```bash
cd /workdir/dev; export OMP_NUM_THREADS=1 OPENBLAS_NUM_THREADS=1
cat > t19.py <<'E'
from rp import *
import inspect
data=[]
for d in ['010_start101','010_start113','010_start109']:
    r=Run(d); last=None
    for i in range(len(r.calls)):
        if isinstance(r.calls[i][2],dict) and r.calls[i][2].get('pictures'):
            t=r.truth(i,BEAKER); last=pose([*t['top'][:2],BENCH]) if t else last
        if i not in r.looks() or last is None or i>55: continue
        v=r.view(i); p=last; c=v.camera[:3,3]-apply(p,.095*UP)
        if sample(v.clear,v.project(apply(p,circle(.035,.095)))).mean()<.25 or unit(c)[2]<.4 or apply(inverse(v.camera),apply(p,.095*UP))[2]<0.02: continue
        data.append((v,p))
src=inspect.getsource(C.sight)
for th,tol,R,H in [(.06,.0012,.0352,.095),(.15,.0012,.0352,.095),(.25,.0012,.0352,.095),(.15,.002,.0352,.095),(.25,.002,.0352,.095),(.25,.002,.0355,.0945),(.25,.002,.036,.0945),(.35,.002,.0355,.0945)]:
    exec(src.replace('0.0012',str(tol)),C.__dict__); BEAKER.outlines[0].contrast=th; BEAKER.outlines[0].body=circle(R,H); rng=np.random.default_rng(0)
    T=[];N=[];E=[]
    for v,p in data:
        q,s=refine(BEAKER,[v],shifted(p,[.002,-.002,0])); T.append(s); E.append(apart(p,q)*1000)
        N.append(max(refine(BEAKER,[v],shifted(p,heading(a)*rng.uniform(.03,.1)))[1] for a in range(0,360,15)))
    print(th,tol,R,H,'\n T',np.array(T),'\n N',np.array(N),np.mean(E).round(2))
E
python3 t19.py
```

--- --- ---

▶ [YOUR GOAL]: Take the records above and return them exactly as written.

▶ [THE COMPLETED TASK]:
```bash
cd /workdir/dev; export OMP_NUM_THREADS=1 OPENBLAS_NUM_THREADS=1
cat > t19.py <<'E'
from rp import *
import inspect
data=[]
for d in ['010_start101','010_start113','010_start109']:
    r=Run(d); last=None
    for i in range(len(r.calls)):
        if isinstance(r.calls[i][2],dict) and r.calls[i][2].get('pictures'):
            t=r.truth(i,BEAKER); last=pose([*t['top'][:2],BENCH]) if t else last
        if i not in r.looks() or last is None or i>55: continue
        v=r.view(i); p=last; c=v.camera[:3,3]-apply(p,.095*UP)
        if sample(v.clear,v.project(apply(p,circle(.035,.095)))).mean()<.25 or unit(c)[2]<.4 or apply(inverse(v.camera),apply(p,.095*UP))[2]<0.02: continue
        data.append((v,p))
src=inspect.getsource(C.sight)
for th,tol,R,H in [(.06,.0012,.0352,.095),(.15,.0012,.0352,.095),(.25,.0012,.0352,.095),(.15,.002,.0352,.095),(.25,.002,.0352,.095),(.25,.002,.0355,.0945),(.25,.002,.036,.0945),(.35,.002,.0355,.0945)]:
    exec(src.replace('0.0012',str(tol)),C.__dict__); BEAKER.outlines[0].contrast=th; BEAKER.outlines[0].body=circle(R,H); rng=np.random.default_rng(0)
    T=[];N=[];E=[]
    for v,p in data:
        q,s=refine(BEAKER,[v],shifted(p,[.002,-.002,0])); T.append(s); E.append(apart(p,q)*1000)
        N.append(max(refine(BEAKER,[v],shifted(p,heading(a)*rng.uniform(.03,.1)))[1] for a in range(0,360,15)))
    print(th,tol,R,H,'\n T',np.array(T),'\n N',np.array(N),np.mean(E).round(2))
E
python3 t19.py
```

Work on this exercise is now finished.